Large population size compensated for slow switching

To understand the influence of such a reduced switching rate on adaptation, we examined the relation between the initial population size and the probability of adaptation. Theoretically, a smaller population size would be associated with fewer survival chances as the appearance of the fit cells per population (h−1population−1) was dependent on stochastic switching rate (h−1cell−1) and the population size (cells/population). The suppressed cells, which were grown in the presence of tryptophan and exposed to various levels of TMG (from 200 to 500 µM, Figure 2A, bottom panel), were sorted into fresh media containing the same level of TMG but without tryptophan. One, 10, 100 and 1,000 cells were collected as the initial populations under each culture condition. As a control, the induced cells, exposed to 200 µM TMG with a history of 1,000 µM TMG pre-induction (Figure 2A, upper panel), were also sorted into fresh media containing the same amount of TMG but without tryptophan. Twelve replicates of each population size under each condition (3 for control) were monitored for 1 week. Growth in each well was identified by eyes and the number of the well of growing cells was counted (details in Materials and Methods). Note that longer incubation time did not alter the results.
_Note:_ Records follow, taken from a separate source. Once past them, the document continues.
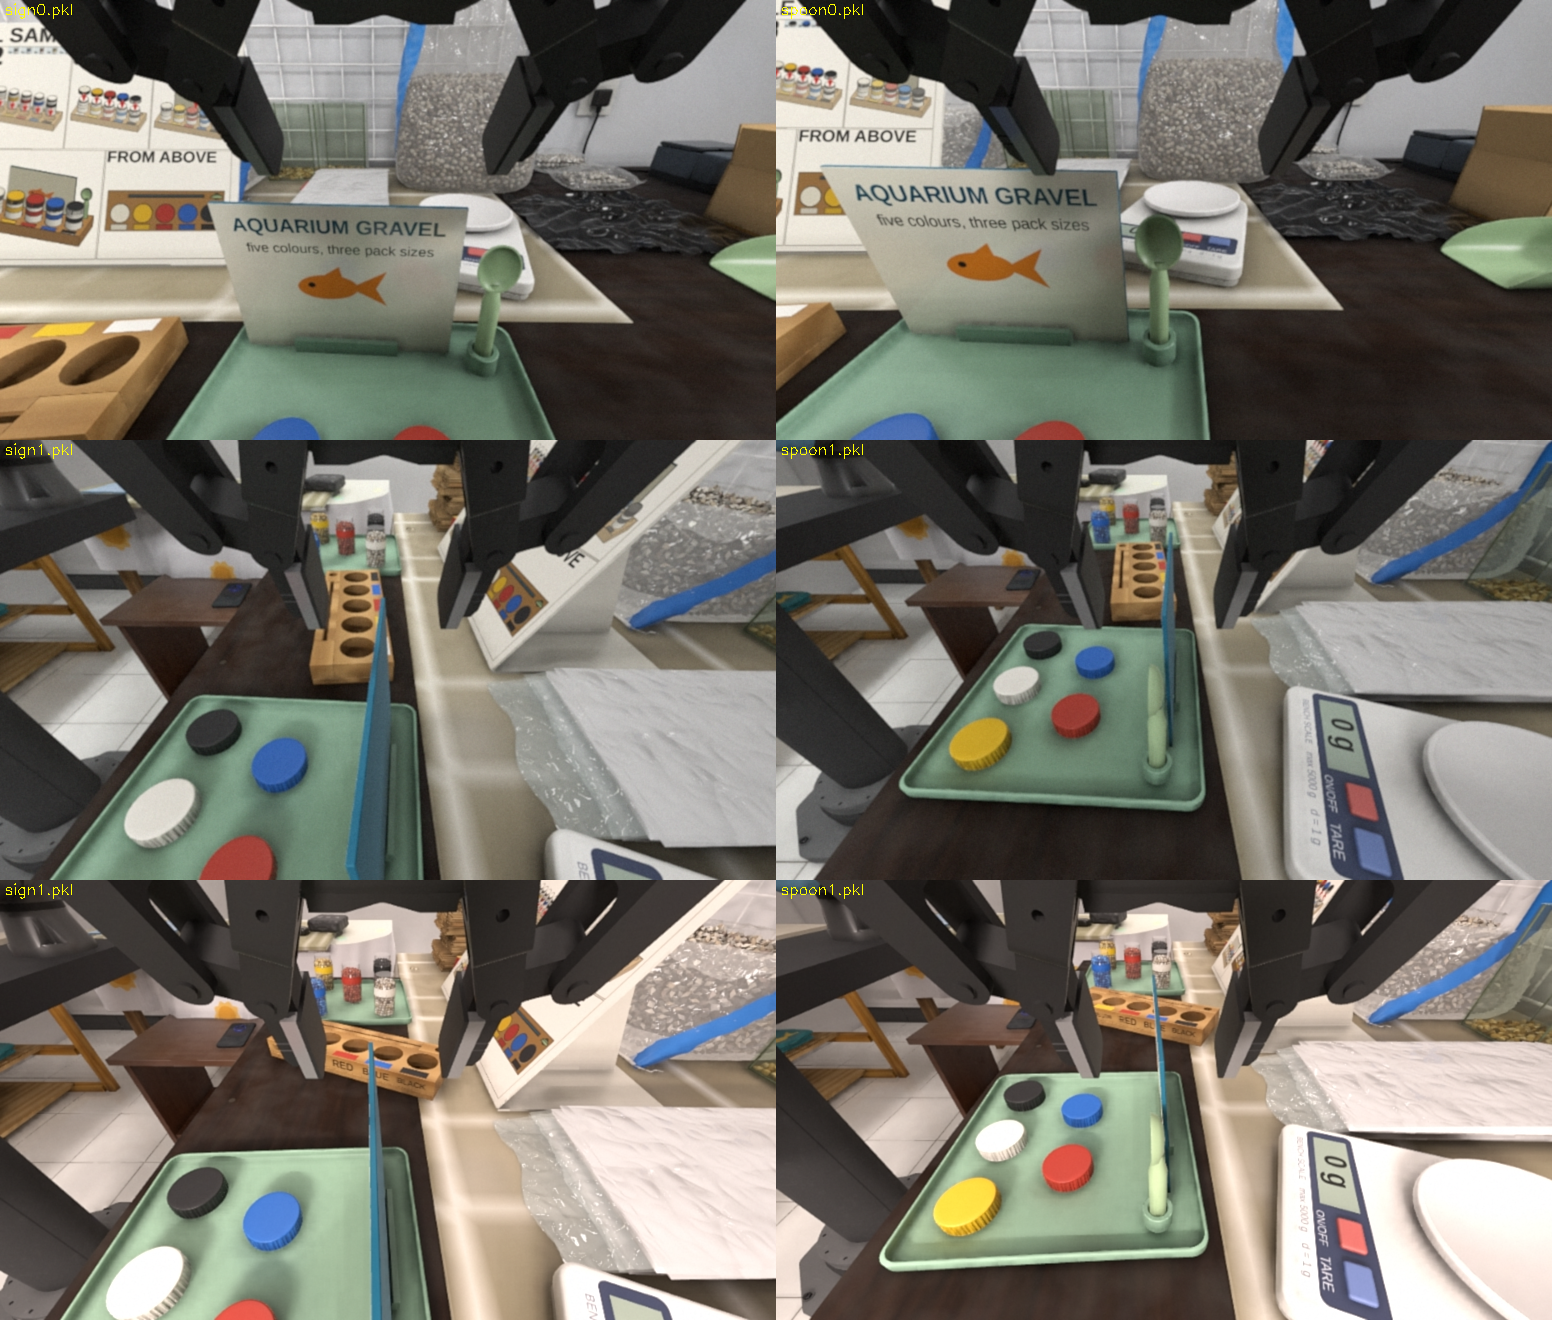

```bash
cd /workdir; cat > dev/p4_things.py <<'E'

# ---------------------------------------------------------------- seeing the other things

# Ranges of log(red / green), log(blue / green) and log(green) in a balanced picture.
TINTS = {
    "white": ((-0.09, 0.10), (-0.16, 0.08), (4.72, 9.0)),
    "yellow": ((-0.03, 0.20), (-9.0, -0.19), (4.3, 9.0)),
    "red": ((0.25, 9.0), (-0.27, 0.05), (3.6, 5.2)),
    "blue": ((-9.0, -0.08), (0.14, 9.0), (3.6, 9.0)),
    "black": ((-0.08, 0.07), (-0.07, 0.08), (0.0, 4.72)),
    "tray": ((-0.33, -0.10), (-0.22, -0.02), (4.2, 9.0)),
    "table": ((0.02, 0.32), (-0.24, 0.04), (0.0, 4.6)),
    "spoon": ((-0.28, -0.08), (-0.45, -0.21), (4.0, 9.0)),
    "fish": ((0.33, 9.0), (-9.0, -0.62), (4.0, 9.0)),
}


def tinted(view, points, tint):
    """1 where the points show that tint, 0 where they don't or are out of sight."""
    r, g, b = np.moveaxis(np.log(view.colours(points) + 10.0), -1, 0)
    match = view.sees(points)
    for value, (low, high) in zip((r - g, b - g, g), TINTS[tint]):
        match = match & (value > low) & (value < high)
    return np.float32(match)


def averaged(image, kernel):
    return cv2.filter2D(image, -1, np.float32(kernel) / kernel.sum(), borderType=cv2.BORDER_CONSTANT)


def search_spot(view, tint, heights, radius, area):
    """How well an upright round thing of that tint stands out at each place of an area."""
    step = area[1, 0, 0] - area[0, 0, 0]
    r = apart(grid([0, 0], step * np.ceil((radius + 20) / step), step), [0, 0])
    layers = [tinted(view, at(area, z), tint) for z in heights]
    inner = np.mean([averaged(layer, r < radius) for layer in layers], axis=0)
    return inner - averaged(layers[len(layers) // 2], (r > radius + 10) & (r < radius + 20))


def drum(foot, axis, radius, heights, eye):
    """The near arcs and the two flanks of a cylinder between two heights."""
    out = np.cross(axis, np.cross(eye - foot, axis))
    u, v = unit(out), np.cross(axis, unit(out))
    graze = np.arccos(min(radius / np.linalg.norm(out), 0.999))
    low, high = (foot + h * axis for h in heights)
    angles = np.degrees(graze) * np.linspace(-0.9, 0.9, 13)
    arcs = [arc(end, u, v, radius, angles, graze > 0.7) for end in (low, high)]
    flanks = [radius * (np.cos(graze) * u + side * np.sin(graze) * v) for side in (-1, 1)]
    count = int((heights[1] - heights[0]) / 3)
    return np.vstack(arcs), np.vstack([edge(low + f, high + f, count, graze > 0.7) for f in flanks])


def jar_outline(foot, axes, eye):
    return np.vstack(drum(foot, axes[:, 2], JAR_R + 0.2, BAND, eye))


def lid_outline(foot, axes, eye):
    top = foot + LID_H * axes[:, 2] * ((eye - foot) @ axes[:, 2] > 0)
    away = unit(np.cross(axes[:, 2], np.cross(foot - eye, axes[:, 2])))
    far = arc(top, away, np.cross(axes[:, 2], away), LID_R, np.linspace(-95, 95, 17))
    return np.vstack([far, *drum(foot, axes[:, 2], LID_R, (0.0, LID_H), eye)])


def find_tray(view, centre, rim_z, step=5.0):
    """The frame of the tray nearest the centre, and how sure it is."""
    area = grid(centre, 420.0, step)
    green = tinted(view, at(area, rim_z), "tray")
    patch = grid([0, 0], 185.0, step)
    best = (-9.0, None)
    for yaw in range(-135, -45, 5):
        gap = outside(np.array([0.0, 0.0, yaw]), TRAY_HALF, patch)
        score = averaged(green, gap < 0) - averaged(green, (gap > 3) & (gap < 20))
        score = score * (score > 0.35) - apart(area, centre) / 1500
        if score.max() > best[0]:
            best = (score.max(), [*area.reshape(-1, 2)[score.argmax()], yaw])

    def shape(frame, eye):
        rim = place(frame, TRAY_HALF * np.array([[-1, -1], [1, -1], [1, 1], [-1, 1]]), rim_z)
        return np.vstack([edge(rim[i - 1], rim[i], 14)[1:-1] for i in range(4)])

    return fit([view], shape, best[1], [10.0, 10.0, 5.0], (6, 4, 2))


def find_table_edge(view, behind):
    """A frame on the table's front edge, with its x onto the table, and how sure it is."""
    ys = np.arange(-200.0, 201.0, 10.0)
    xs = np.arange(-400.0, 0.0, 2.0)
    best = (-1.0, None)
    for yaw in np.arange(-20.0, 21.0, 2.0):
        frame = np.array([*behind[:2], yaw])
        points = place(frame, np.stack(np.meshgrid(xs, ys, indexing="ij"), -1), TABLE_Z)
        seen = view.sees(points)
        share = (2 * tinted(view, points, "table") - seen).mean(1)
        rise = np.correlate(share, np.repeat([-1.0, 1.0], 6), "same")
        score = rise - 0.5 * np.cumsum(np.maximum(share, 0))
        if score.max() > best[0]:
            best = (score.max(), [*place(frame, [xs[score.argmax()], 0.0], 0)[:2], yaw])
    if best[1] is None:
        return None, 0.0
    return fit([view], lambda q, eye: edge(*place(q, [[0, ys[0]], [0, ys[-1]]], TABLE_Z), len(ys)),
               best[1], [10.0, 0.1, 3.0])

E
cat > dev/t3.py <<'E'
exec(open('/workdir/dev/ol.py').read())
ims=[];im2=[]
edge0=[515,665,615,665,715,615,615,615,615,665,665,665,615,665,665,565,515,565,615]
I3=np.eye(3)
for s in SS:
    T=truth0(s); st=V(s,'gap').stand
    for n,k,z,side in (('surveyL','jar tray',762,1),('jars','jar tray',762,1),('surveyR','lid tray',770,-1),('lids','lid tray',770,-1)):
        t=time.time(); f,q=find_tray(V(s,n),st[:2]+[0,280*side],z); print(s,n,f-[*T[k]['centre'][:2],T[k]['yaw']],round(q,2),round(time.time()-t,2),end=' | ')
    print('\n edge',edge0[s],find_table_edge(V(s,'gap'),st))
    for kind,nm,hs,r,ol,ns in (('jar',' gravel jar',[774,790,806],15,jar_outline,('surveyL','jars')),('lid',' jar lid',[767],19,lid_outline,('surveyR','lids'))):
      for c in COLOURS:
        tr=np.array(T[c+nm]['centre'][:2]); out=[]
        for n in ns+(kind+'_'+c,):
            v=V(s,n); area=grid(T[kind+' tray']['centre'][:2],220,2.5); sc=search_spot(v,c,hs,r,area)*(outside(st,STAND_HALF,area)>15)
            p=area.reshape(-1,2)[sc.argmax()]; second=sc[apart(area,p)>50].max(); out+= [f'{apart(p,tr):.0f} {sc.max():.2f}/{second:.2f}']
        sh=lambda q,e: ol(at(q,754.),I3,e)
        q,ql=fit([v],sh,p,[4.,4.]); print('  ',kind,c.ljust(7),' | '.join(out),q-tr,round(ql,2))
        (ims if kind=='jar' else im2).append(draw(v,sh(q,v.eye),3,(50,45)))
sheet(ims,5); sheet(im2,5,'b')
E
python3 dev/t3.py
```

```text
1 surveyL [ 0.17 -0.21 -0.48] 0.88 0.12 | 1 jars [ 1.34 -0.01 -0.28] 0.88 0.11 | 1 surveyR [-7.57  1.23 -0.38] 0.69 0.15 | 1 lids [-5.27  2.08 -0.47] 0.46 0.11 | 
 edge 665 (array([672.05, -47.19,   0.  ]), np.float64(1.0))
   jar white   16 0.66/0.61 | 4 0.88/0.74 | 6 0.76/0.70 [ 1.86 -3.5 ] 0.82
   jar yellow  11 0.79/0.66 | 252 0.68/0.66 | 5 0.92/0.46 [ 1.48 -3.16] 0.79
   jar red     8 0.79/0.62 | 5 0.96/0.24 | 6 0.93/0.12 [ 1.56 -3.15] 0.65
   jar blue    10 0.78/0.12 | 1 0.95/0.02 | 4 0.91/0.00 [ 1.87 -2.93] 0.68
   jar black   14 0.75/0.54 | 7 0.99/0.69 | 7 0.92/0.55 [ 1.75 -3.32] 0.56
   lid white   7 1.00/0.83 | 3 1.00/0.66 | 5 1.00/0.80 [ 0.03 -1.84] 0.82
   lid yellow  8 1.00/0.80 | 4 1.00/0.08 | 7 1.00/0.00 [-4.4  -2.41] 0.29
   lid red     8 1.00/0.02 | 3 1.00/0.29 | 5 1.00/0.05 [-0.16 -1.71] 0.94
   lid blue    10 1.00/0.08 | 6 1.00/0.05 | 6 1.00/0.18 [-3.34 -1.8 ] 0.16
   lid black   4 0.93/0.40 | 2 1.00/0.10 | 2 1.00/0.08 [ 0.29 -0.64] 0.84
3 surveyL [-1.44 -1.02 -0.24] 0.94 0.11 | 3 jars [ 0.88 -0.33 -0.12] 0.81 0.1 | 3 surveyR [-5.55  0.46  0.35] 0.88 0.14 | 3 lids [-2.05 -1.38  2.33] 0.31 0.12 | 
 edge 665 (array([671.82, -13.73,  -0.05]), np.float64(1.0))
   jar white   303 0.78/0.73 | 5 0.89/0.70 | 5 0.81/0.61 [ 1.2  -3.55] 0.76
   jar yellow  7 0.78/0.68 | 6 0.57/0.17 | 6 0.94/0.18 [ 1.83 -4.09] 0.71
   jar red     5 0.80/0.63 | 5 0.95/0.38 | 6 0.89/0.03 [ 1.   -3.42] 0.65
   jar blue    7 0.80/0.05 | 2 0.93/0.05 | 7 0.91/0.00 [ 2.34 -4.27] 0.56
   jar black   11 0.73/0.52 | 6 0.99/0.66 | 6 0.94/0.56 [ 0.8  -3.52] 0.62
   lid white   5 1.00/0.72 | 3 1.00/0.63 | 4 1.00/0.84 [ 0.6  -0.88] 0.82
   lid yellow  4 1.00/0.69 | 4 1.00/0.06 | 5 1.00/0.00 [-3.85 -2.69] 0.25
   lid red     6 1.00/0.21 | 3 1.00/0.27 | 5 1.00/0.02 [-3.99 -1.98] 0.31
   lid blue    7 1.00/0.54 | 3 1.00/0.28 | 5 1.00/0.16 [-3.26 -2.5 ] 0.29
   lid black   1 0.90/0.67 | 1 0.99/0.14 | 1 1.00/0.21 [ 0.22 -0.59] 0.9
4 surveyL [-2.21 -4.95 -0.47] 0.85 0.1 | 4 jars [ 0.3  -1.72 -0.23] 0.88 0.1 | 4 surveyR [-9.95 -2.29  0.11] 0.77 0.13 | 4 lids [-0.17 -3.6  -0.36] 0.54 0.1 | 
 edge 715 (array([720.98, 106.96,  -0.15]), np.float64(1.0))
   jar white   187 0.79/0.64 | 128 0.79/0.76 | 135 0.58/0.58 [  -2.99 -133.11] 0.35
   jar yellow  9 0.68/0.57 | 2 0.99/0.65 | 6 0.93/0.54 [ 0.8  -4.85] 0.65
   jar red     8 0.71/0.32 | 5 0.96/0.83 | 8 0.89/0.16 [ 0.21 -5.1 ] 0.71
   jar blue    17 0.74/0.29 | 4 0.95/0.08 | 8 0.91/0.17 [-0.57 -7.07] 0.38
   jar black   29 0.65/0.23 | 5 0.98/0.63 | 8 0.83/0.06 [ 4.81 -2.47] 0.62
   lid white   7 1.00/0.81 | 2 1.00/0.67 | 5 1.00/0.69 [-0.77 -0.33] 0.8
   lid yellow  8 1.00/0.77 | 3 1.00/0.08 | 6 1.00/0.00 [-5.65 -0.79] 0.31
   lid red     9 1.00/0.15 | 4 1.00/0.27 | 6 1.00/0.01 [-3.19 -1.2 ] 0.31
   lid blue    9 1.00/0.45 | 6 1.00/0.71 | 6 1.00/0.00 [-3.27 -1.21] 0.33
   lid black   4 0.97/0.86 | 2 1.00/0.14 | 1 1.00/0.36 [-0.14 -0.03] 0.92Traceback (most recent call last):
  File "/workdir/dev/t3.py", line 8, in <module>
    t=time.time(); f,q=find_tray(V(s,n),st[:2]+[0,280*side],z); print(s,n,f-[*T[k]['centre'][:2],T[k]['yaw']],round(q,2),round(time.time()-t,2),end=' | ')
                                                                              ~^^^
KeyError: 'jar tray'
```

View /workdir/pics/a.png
The probability of population adaptation was evaluated as the ratio of the number of wells with growing cells to the total well number. The probability of population adaptation was positively correlated with both the population size and increasing TMG concentration (Figure 5A). For example, only half of the cells in the 100-cell populations showed propagation in the presence of 300 µM TMG, while all those in the 1,000-cell populations proliferated (Figure 5A, grey line). When the TMG concentration was raised to 400 µM, all cells in the 100-cell populations showed adaptation (Figure 5A, dark grey line). In contrast, all cells in the populations starting from induced cells proliferated independent of the population size (Figure 5B). Lack of dependence on population size was also observed when sorting the suppressed cells (Figure 2A, bottom panel) to tryptophan-containing medium in the absence of TMG (Figure 5C). As the switching rate was reduced by one hundredfold due to tryptophan depletion (Figure 4C), the relatively large population size was crucial for sustaining such slow switching populations and to wait for the appearance of fit cells. In summary, the quantitative relation between the population size and the survival chance not only validated the markedly reduced switching rate but also verified the impact of the population size to sustenance.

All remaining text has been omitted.